Whether it’s for one month or one year, choosing to travel full time is an increasingly popular way to see the world. And it’s more common than you might think – momondo recently surveyed* travellers across Europe and found that 53% have travelled for more than one month at a time.
Whether it’s taking a gap year between studies or a break from work for a while, or whether it’s to explore a new culture and learn new things about yourself every day – there are many different reasons people choose to travel for an extended amount of time. Of those survey respondents who have travelled for more than one month at a time, most went to expand their horizons (28%) or to experience new cultures (28%). Some travellers also went to get away from day-to-day life (22%) or take a break from their job (14%), or simply to meet new people (9%).
Whatever your reason, if you’re thinking about taking some time off to travel, there are a few things to consider before you decide to head off on your trip of a lifetime. We’ve collected advice from some of our in-house and expert trusted travellers who have done the whole full-time-traveller thing, to share with you their best tips for travelling full time.
Take care of things at home first
Before jetting off on a months long adventure, consider the everyday costs you need to take care of at home first. What will you do with your apartment? Are there any subscriptions (phone, internet, etc) you need to put on hold while you’re gone? What about any student loans? Tie up the loose ends at home first and make sure you have no running costs before you leave for your trip.
When it comes to budgets, aim high
It’s always better to be safe than sorry, so budget for higher expenses than you originally expected.
Do the research first – find out the local costs of transportation, accommodation and meals in the countries or cities you plan to visit and come up with an estimate of how much you think you will realistically spend. Of those travellers in momondo’s travel survey who said they travelled for more than one month at a time, the overall most common monthly budget was €1000 – €1500 (£870- £1300).
Once you have a general idea of your budget, increase it to an amount that you are comfortable with. You never know what’s going to happen during your travels and if there’s a mishap that leaves you needing to spend extra cash, you’ll be happy to have the extra money and will be prepared to pay for things if necessary.
Don’t over plan
Rather than trying to schedule every hour of every day before you leave, consider leaving some leeway for spontaneity, so you can change or extend your itinerary along the way. Plan just enough so that you feel comfortable (perhaps some of the flights and any tours that need to be booked in advance), but don’t over-commit to pre-booked transportation and accommodation for every step of the way.
Leaving some gaps in your plan will give you the freedom to stay longer somewhere or visit a new place that sparks your interest as you continue to travel and explore.
Make some time to travel solo
While travelling with your partner or a great group of friends certainly has its own set of benefits, don’t wait around for someone else to join you if you really do want to travel. You’re much less likely to find the time to go if you’re always trying to sync up schedules and wait for others to confirm their plans. Solo travel allows you to get to know yourself better, gain confidence and have unique experiences that you might not have had when travelling with others.
Go with the flow
No matter what you are planning, at some point in your trip something will come up that you didn’t expect or plan for. Whether it’s a spontaneous trip to a nearby country or a once-in-a-lifetime dining experience you can’t say no to, you will probably end up doing something that you could never have planned for before you left. So be flexible while you travel and be open to any new adventures that come your way.
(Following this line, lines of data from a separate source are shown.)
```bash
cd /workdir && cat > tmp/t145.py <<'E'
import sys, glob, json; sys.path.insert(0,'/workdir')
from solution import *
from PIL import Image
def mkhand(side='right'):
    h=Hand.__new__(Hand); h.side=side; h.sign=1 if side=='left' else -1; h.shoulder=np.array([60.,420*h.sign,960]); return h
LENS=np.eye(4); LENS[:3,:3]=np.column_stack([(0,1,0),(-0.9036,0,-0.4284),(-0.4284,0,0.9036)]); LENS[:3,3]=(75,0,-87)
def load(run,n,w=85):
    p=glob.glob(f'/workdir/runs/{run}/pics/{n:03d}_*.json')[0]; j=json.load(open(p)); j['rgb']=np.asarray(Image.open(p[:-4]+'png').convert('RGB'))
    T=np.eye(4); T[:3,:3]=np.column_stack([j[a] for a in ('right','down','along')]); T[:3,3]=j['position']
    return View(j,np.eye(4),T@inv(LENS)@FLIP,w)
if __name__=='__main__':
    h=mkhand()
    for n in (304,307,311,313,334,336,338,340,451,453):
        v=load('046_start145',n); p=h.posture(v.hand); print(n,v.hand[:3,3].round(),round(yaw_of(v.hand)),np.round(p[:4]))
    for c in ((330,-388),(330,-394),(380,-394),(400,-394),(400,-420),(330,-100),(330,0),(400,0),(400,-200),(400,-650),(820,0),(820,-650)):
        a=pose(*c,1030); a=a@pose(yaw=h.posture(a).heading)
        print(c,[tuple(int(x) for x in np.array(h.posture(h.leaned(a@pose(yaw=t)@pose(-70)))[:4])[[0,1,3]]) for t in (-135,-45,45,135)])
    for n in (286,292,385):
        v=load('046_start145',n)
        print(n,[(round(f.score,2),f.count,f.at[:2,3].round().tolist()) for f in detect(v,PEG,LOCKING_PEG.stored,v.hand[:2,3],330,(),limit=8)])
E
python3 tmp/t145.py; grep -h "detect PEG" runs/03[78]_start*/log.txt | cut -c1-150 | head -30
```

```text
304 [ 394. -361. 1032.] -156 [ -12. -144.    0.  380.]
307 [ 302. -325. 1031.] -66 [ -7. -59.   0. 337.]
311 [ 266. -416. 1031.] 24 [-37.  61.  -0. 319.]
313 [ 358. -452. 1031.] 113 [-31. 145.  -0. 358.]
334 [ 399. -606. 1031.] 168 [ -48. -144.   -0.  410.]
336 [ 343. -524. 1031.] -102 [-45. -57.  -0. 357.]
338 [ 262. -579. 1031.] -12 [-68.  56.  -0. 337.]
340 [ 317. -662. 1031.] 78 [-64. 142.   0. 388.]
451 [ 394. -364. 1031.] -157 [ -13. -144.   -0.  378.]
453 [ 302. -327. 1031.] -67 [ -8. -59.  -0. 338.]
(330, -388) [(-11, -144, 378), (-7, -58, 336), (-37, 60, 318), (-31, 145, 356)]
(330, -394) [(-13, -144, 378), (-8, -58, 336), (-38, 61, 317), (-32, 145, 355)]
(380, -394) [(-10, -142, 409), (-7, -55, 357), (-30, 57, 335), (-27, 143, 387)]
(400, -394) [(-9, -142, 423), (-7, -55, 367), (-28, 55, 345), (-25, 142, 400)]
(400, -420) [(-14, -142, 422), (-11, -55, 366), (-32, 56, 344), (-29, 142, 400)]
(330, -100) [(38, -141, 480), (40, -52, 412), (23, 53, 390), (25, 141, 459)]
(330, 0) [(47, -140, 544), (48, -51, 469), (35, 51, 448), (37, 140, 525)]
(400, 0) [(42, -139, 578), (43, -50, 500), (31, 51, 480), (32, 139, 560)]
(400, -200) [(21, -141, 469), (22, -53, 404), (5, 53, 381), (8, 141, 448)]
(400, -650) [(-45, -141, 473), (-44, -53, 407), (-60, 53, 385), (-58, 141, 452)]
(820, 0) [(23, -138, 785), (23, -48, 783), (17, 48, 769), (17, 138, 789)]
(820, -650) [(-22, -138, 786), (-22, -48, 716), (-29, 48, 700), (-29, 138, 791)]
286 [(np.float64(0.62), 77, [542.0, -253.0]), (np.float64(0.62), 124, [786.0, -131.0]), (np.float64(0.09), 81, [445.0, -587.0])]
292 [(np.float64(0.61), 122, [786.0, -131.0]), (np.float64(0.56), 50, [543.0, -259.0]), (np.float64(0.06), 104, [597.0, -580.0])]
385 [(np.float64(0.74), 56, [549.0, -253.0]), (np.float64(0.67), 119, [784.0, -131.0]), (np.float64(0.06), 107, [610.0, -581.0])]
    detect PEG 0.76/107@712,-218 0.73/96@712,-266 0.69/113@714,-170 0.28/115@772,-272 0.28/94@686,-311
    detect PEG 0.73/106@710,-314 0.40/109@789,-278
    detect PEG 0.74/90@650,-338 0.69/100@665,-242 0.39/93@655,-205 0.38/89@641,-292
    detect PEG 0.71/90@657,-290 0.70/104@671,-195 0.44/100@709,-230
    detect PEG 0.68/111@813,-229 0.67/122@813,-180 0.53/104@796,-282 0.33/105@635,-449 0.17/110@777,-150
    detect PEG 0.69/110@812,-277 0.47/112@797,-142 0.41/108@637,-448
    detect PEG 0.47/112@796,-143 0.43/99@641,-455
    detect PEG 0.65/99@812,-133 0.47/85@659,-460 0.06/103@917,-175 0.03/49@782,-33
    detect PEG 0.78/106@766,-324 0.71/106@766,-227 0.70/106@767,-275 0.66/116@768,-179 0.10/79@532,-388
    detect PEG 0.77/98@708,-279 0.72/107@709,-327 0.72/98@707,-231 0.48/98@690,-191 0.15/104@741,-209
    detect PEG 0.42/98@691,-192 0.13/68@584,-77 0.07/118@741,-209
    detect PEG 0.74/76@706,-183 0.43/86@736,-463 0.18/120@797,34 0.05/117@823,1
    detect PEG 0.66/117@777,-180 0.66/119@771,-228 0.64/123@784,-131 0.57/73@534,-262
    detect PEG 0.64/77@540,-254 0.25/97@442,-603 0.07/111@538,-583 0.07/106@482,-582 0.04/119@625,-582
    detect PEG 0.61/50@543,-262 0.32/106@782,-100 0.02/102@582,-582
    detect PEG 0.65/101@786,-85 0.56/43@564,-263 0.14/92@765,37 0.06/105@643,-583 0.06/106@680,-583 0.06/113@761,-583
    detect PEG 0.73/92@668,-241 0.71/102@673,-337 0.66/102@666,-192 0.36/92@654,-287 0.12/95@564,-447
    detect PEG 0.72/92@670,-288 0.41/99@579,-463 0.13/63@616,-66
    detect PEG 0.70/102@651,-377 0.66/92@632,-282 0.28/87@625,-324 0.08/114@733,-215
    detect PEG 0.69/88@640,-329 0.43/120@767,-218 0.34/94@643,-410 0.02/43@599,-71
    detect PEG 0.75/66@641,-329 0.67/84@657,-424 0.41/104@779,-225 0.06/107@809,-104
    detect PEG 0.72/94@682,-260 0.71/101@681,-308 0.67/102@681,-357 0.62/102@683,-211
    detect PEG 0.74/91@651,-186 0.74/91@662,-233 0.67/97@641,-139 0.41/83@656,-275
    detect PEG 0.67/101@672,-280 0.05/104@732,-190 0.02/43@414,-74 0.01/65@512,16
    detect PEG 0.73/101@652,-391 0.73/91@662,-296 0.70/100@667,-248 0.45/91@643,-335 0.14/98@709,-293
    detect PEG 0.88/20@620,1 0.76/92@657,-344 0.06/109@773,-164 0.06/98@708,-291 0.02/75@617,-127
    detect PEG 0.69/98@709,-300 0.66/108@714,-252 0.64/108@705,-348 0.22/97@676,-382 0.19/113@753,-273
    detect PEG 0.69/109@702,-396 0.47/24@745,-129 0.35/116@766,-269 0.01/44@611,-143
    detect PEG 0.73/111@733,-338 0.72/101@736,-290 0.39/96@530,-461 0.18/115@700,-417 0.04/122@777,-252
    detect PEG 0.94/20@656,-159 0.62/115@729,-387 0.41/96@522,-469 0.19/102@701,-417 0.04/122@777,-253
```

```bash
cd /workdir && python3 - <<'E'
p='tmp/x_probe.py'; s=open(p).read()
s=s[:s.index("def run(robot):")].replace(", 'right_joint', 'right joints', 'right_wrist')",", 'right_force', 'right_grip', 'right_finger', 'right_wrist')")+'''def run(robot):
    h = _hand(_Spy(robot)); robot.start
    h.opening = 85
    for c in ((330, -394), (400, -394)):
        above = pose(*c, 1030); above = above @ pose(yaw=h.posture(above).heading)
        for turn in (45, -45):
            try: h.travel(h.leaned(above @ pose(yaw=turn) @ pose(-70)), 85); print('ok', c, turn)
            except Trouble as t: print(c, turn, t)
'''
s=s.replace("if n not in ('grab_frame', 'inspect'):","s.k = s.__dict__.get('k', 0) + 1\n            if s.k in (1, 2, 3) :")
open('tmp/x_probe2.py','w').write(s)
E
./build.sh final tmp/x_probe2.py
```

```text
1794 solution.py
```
Don’t get caught up in the small things
Depending on where you go and for how long you will be travelling, there is bound to be a time when things might not be as perfect as you would want them. In many off the beaten path destinations, there won’t always be the same comforts as there are at home – maybe you won’t always have clean hot showers or unlimited high-speed Wi-Fi, but try to enjoy the simple things in life. Know what you’re getting into and tag along for the journey.
If you’re planning to work and travel
It’s becoming increasingly more popular to work while travelling, either by becoming a freelancer or working full time remotely for a company. But travelling as a digital nomad is slightly more complicated than travelling for leisure. Most likely, you’ll need better accommodation with constant access to high-speed internet, which could be more expensive. You’ll also need a lot of discipline and commitment to your work schedule to complete all your tasks on time, which could get in the way of sipping on margaritas on the beach all day.
Evaluate all the pros and cons of working as a digital nomad before you dive in head first to the world of work and travel.
If you’re thinking about it, just do it
There is no perfect time to travel. You’re always going to have commitments, jobs, friends and family you don’t to want to leave, but if you’re thinking about travelling, make it a priority and do it sooner rather than later. The longer you wait, the more entrenched you’ll get in the city you’re living in, your job and your relationships – and the less willing you’ll be to leave it all for an extended period of time.
The longer you put it off the more reasons you’ll find to convince yourself not to go. Quitting your job or taking a break from your studies to travel is not the end of the world, and at some point in the future, you will regret not taking the trip. So don’t overthink it, just go.